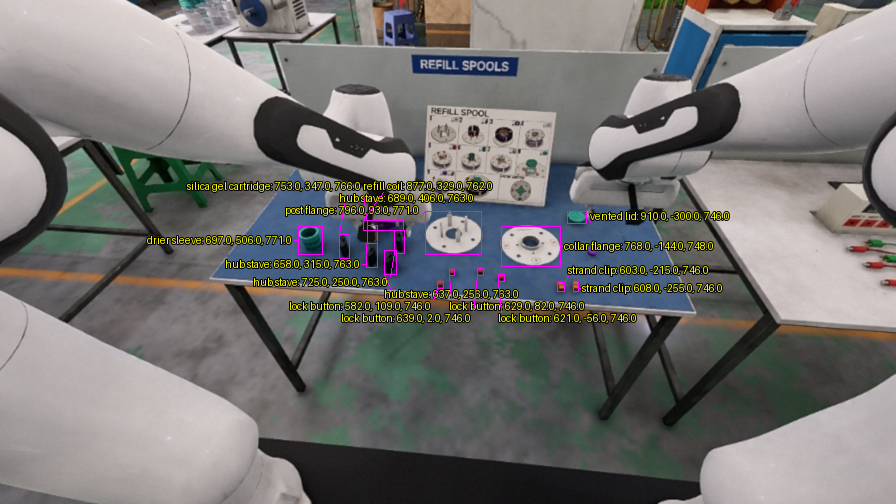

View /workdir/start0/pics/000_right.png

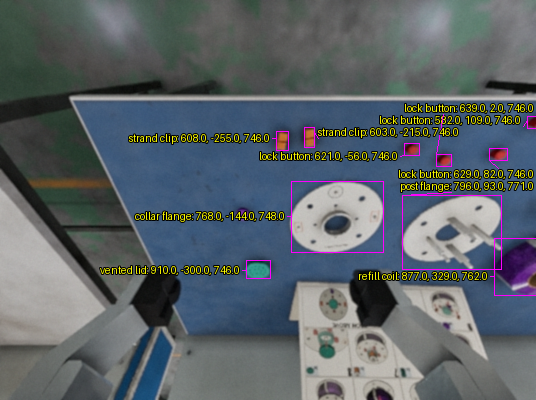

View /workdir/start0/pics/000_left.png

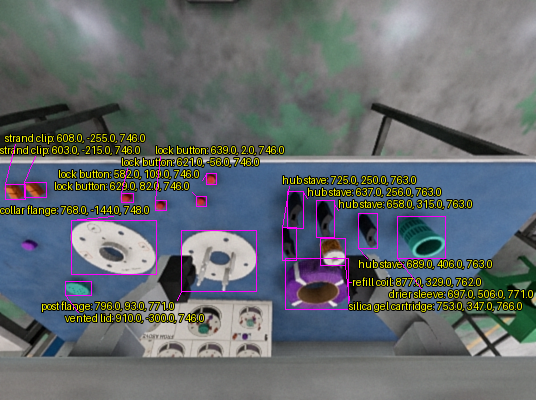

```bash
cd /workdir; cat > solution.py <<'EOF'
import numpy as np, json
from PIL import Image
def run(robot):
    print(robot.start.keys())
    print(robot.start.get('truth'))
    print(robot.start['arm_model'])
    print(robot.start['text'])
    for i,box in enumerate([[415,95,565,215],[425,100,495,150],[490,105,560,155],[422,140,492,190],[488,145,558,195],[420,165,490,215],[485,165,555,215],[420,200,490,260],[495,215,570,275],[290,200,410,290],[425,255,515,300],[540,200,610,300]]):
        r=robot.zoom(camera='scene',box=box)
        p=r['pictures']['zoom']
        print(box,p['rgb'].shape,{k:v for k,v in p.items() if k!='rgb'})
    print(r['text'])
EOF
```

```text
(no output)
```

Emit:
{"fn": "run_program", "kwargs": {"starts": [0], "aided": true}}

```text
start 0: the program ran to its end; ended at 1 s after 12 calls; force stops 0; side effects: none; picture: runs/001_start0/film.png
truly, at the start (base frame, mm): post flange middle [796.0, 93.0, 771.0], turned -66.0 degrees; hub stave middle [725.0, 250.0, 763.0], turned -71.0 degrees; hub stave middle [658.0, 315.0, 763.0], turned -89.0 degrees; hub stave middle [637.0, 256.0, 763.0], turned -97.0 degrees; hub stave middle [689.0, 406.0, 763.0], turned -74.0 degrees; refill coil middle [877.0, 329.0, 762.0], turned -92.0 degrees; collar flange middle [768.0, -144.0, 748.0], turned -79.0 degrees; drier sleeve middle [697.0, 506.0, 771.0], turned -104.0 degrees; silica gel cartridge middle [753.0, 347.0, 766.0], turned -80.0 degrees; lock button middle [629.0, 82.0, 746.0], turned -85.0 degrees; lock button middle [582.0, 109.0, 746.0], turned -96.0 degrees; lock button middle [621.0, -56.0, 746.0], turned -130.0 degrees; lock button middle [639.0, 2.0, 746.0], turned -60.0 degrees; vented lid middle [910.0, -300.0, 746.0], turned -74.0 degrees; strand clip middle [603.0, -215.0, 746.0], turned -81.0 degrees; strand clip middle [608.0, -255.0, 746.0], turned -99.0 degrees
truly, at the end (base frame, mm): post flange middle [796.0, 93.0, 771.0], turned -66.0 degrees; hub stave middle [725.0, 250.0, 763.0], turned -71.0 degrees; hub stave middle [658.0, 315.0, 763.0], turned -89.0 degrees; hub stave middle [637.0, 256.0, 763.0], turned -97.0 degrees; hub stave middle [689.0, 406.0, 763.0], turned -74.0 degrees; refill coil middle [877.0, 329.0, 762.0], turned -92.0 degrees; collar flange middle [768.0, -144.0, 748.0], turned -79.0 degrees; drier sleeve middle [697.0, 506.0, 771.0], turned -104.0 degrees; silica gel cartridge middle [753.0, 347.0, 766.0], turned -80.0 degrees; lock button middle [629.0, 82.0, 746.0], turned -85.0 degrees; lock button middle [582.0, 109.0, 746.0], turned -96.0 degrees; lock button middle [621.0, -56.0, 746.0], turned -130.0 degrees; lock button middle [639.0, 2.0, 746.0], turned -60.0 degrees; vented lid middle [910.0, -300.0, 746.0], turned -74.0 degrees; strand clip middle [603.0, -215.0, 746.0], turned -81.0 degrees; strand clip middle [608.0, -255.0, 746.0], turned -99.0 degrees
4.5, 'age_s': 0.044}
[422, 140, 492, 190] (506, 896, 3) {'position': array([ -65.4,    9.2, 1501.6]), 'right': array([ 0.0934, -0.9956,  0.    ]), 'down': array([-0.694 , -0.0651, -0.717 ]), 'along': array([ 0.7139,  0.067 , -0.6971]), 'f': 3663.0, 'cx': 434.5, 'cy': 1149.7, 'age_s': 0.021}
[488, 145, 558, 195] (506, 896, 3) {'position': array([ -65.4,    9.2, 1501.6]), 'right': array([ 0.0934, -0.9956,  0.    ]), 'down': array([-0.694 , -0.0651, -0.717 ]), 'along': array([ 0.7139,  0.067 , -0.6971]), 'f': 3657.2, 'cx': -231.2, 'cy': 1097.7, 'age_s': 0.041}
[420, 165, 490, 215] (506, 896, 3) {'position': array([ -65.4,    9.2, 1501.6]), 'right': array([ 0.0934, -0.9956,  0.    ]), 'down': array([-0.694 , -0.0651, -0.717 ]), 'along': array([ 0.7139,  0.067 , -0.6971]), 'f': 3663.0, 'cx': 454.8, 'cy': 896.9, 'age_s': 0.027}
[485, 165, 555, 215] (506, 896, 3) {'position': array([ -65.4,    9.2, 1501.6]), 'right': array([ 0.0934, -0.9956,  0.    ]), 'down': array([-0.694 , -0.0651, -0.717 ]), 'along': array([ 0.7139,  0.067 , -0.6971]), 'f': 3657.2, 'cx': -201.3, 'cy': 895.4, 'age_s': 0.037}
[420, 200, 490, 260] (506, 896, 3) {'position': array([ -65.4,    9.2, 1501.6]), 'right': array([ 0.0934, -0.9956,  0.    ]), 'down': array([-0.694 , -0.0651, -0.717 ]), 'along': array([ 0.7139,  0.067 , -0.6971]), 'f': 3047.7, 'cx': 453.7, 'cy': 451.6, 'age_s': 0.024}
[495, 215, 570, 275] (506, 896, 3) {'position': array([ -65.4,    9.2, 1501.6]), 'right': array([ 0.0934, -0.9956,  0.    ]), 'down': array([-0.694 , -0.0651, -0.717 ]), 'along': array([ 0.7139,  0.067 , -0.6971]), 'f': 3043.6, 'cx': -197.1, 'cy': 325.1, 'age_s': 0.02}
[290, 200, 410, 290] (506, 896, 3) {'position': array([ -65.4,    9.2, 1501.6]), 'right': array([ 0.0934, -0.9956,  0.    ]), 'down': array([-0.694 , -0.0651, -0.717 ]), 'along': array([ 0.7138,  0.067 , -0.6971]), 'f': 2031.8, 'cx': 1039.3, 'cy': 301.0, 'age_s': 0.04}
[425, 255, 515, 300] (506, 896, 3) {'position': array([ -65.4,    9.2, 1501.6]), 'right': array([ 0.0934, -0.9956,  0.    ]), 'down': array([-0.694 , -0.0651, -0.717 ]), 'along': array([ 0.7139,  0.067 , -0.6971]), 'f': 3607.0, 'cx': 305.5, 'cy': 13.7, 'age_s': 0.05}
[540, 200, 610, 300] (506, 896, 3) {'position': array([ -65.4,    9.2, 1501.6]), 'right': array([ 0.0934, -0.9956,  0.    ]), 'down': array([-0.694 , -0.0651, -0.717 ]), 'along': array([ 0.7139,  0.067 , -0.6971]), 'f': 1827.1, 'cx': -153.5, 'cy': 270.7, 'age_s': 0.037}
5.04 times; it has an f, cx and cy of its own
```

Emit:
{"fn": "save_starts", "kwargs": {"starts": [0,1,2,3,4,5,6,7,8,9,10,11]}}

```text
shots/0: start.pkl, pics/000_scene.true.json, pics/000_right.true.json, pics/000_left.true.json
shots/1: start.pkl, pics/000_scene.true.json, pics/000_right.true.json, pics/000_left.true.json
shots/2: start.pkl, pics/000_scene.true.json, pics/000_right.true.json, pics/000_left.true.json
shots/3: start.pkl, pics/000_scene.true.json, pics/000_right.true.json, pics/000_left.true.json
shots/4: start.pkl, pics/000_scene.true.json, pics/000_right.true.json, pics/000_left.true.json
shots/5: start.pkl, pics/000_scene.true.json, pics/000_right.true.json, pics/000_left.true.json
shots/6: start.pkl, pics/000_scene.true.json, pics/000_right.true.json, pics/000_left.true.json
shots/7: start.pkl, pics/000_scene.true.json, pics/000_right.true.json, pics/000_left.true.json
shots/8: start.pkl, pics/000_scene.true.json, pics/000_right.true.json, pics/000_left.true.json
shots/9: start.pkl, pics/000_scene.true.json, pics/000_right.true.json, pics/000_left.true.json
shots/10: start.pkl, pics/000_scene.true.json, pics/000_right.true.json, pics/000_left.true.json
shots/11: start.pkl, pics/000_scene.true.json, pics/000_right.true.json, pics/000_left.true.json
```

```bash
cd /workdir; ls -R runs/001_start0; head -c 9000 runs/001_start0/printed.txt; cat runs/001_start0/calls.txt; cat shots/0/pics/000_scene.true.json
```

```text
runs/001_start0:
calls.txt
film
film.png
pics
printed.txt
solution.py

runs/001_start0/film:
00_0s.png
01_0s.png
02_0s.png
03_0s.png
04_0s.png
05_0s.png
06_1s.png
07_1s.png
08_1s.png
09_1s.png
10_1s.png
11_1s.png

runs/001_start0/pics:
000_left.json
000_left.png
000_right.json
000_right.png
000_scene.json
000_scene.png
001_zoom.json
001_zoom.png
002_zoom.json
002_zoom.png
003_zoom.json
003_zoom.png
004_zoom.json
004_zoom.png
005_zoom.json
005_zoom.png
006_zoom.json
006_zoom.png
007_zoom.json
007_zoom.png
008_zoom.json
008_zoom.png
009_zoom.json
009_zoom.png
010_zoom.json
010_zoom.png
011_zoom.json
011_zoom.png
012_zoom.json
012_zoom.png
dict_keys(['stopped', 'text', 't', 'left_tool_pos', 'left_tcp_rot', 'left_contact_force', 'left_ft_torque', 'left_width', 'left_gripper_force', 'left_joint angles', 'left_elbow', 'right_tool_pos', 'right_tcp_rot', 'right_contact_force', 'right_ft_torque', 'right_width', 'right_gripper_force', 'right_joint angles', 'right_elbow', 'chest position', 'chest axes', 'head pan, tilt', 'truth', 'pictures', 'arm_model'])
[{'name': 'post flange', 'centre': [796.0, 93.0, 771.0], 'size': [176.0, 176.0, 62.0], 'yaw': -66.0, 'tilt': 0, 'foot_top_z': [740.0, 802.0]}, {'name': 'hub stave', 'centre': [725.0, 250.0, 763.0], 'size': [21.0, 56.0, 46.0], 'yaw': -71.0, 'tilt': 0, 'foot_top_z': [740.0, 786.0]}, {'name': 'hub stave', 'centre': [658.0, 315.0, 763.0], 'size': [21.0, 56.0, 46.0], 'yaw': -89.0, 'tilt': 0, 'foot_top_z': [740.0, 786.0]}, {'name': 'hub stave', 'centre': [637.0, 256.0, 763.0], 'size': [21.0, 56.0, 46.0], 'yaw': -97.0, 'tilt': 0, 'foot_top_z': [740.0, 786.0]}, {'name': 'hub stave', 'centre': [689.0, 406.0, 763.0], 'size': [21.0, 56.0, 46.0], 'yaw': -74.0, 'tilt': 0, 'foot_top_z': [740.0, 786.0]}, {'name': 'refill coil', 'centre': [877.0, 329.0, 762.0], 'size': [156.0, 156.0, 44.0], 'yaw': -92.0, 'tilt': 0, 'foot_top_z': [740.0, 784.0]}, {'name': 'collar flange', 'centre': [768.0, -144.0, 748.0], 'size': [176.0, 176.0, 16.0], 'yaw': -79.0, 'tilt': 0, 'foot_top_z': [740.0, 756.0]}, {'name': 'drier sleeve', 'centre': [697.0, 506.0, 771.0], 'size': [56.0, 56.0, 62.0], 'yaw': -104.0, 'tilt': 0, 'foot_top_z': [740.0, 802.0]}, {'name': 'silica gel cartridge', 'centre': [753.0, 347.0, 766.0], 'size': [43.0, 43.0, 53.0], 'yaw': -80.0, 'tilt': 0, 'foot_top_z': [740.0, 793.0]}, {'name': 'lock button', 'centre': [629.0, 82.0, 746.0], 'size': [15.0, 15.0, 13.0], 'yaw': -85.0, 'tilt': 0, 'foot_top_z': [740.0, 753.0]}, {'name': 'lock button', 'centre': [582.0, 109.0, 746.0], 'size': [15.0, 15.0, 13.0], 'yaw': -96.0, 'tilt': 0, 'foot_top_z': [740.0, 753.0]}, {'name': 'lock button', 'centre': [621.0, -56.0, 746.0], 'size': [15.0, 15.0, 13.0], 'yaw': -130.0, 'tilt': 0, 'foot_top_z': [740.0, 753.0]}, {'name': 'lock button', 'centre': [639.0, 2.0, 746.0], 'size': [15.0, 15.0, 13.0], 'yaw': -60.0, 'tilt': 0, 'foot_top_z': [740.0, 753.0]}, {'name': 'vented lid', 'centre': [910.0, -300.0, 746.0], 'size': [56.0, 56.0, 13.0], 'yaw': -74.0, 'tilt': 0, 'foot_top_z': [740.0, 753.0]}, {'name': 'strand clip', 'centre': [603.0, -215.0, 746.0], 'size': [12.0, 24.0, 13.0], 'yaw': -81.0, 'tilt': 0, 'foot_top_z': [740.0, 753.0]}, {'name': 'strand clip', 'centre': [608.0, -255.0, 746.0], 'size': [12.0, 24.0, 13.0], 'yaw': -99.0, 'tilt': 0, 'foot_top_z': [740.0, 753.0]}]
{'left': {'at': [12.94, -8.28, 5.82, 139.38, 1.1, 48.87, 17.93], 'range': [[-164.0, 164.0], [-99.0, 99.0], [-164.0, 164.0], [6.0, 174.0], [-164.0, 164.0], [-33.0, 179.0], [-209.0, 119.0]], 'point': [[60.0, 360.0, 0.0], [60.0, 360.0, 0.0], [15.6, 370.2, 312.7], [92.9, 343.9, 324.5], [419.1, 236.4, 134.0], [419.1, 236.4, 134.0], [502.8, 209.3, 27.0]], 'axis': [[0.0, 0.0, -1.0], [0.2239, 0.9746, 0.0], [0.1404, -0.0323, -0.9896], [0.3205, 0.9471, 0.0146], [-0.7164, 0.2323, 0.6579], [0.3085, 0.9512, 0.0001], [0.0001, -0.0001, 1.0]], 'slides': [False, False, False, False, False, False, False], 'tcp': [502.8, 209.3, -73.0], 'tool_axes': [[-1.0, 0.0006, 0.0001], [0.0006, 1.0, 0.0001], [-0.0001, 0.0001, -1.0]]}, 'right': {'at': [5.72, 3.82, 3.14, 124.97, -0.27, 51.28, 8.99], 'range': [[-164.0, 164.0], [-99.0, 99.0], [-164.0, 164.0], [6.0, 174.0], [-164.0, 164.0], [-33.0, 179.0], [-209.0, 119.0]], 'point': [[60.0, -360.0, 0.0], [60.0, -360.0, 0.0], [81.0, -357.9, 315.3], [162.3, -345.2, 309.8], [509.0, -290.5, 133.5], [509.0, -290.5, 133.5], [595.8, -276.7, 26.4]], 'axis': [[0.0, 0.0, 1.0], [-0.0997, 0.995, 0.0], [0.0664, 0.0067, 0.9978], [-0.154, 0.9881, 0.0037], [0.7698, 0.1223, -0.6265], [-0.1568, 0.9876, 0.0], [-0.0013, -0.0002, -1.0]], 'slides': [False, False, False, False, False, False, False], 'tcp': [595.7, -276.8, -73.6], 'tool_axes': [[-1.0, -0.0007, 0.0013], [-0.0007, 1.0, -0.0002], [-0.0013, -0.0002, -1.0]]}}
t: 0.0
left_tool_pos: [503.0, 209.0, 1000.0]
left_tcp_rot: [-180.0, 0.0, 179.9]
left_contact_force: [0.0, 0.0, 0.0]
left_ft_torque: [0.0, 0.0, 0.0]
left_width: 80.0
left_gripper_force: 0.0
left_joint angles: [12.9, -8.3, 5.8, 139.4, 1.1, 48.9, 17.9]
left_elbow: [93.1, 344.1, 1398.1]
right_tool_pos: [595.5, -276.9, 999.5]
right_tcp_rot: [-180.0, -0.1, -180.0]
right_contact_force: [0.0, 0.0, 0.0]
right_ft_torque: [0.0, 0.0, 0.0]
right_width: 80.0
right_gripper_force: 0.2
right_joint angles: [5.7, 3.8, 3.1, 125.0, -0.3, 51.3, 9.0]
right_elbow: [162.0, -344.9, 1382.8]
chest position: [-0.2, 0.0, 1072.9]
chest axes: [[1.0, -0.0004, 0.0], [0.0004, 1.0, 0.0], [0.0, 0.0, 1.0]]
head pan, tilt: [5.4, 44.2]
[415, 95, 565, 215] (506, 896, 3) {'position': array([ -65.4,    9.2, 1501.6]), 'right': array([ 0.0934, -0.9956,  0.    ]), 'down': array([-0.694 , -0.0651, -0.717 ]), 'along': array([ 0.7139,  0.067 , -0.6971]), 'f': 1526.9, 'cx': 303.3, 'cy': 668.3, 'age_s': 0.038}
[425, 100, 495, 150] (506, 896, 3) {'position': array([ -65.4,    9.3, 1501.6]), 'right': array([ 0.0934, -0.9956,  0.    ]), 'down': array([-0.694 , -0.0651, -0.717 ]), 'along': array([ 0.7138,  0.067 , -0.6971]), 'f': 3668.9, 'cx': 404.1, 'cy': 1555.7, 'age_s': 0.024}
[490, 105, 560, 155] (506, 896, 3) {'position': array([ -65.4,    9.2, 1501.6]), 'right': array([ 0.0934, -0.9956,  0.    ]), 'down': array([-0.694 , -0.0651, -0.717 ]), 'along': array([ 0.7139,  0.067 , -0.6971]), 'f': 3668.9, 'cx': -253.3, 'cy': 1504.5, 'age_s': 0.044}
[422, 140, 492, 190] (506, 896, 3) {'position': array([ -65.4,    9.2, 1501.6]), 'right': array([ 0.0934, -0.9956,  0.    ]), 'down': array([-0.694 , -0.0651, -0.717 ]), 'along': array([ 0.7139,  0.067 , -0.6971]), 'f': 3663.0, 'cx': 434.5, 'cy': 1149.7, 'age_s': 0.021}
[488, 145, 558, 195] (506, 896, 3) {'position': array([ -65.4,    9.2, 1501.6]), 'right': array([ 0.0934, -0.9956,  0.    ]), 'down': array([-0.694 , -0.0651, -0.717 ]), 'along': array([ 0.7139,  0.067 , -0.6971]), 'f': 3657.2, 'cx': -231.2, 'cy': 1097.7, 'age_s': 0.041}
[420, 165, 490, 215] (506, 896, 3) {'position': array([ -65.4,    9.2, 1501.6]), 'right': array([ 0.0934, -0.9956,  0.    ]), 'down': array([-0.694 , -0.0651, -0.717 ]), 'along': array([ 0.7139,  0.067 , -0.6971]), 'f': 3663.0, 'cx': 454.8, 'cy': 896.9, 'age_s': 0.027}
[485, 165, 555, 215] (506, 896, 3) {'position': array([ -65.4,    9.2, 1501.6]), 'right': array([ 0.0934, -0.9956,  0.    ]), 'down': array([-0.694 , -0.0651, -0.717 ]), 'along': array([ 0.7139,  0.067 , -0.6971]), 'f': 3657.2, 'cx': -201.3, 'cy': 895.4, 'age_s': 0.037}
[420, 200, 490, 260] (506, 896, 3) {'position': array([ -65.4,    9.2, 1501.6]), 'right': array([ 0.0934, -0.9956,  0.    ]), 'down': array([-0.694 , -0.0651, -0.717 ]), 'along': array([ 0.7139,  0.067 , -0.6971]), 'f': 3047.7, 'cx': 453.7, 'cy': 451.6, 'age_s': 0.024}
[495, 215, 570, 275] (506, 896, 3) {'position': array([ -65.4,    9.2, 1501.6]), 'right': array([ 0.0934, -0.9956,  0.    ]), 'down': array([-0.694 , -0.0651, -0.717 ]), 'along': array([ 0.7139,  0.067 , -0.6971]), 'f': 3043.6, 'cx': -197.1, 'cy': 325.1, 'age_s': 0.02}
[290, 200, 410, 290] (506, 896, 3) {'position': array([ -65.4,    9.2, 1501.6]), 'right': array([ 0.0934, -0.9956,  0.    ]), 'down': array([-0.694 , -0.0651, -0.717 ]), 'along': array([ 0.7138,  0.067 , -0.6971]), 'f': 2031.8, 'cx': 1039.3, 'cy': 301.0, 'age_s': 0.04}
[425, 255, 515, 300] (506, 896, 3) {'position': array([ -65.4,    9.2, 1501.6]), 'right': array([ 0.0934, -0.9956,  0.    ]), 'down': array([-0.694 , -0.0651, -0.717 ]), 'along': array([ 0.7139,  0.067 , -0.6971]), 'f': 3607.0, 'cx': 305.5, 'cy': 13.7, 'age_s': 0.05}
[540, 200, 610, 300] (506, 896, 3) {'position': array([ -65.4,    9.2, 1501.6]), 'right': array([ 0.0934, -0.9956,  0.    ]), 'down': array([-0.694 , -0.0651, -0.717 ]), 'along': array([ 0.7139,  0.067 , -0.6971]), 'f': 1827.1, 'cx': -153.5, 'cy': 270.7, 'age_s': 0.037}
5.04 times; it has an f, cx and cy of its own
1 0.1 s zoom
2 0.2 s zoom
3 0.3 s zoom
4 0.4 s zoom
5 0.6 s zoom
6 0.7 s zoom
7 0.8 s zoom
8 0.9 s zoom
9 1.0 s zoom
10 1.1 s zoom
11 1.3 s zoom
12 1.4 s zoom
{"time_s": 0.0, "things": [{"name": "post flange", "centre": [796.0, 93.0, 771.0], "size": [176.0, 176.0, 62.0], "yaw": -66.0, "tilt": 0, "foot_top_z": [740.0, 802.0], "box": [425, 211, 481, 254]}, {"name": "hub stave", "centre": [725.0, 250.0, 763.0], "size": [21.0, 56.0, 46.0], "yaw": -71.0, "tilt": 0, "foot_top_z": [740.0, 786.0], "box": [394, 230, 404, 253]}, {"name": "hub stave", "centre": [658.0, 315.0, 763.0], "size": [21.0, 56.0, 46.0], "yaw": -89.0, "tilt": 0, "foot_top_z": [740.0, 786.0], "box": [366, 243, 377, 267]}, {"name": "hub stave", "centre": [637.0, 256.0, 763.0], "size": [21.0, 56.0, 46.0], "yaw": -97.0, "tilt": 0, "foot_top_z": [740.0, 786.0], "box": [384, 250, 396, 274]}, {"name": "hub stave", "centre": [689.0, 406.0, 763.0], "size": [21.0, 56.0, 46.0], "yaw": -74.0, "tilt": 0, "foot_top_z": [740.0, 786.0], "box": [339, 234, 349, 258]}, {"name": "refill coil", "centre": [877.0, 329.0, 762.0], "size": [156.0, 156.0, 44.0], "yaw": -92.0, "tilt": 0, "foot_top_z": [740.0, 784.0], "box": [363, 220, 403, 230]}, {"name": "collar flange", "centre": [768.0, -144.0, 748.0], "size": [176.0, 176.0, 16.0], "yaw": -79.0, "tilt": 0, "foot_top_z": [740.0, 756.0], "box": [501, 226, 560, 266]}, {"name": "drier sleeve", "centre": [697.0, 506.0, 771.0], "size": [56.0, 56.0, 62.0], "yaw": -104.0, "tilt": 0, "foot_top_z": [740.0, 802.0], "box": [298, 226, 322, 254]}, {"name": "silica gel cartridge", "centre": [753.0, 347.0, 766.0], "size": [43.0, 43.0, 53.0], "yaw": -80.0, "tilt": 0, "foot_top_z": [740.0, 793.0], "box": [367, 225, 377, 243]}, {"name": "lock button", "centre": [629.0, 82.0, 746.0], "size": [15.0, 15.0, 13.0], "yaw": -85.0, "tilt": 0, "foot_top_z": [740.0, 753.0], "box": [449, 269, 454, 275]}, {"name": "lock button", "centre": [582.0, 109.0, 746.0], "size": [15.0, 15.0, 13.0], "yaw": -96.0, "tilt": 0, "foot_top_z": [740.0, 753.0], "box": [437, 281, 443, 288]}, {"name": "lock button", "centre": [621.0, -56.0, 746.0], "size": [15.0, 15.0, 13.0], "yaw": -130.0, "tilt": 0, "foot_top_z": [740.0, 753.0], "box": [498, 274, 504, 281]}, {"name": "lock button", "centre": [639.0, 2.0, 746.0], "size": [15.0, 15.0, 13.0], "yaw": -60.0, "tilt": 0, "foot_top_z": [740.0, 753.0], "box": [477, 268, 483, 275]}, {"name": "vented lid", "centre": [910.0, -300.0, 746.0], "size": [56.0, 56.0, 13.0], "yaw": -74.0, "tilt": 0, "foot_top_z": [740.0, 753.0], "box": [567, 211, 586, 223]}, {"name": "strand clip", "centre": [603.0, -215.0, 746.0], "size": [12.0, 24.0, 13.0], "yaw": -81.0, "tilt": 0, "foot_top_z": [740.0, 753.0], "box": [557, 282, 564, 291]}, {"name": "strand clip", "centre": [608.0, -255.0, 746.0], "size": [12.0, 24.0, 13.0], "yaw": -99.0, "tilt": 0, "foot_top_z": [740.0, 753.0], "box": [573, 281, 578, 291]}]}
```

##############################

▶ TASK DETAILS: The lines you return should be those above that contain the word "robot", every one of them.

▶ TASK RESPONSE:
def run(robot):
    print(robot.start.keys())
    print(robot.start.get('truth'))
    print(robot.start['arm_model'])
    print(robot.start['text'])
        r=robot.zoom(camera='scene',box=box)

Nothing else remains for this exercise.